As I mentioned back in post #45, that term should be a surface integral. Look up Stokes' theorem.

 

[latentcorpse]

As I mentioned back in post #45, that term should be a surface integral. Look up Stokes' theorem.

$\int_\Omega ( \vec{\nabla} \times \vec{F} ) \cdot \vec{da} = \int_{\partial \Omega} \vec{F} \cdot d \vec{s}$

But we don't have a curl in our expression, do we?

 

[fzero]

$\int_\Omega ( \vec{\nabla} \times \vec{F} ) \cdot \vec{da} = \int_{\partial \Omega} \vec{F} \cdot d \vec{s}$

But we don't have a curl in our expression, do we?

A special case of Stokes' theorem is the divergence theorem, so check that one out.

 

[latentcorpse]

A special case of Stokes' theorem is the divergence theorem, so check that one out.
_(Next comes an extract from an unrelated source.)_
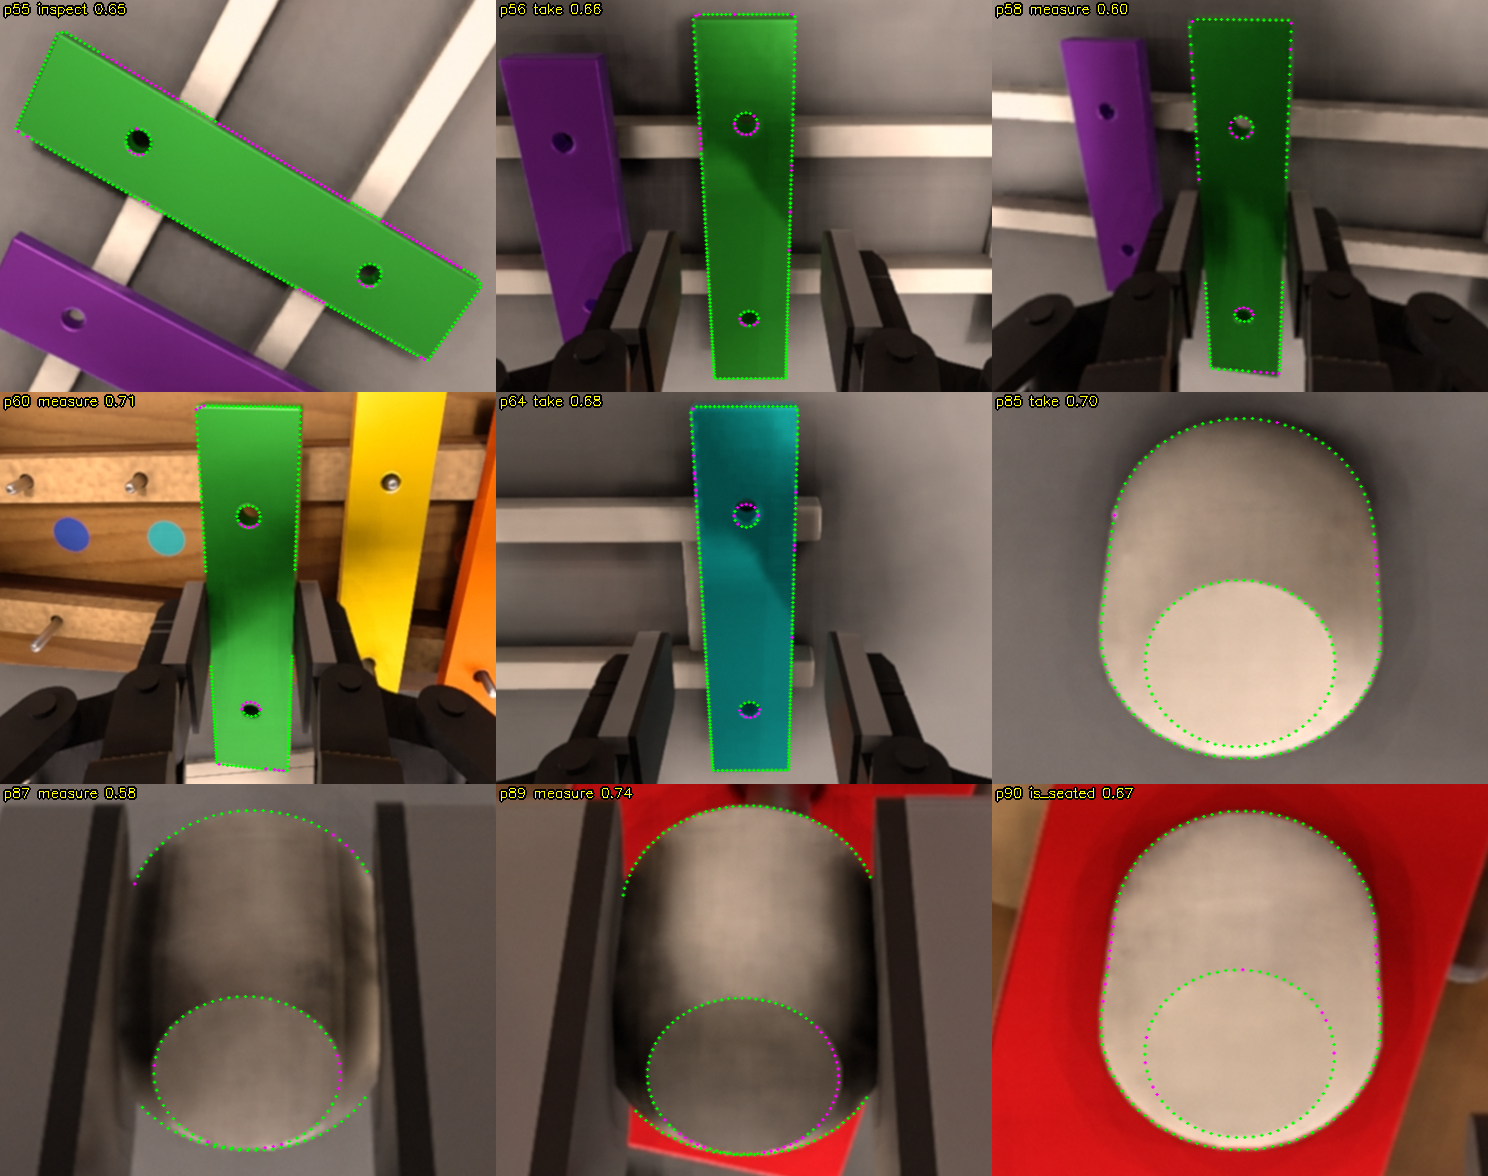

$-\frac{1}{2} \int d^dx \partial_\mu \lambda^a \Delta^{\mu \nu} A_\nu^a = - \frac{1}{2} \int_{S^{d-1}} n_\mu \lambda^a \Delta^{\mu \nu} A_\nu^a + \frac{1}{2} \int d^dx \lambda^a \partial_\mu \Delta^{\mu \nu} A_\nu^a$

where $n^\mu$ are the components of the vector normal to the surface of the $S^{d-1}$.
Is that correct?

Then do we just say that this term vanishes because either $A$ or $\lambda$ vanishes at infinity. Which one is it though? Am I right in saying it would need to be $\lambda$ since we don't have an A term only derivatives of A?
Even if it is the $\lambda$ term that vanishes - I don't understand physically why it should?

Thanks.

 

[fzero]

$-\frac{1}{2} \int d^dx \partial_\mu \lambda^a \Delta^{\mu \nu} A_\nu^a = - \frac{1}{2} \int_{S^{d-1}} n_\mu \lambda^a \Delta^{\mu \nu} A_\nu^a + \frac{1}{2} \int d^dx \lambda^a \partial_\mu \Delta^{\mu \nu} A_\nu^a$

where $n^\mu$ are the components of the vector normal to the surface of the $S^{d-1}$.
Is that correct?

Then do we just say that this term vanishes because either $A$ or $\lambda$ vanishes at infinity. Which one is it though? Am I right in saying it would need to be $\lambda$ since we don't have an A term only derivatives of A?
Even if it is the $\lambda$ term that vanishes - I don't understand physically why it should?

Thanks.

We just require that the variation of the fields vanishes at the boundary. We're only considering infinitesimal variations, so we can do this.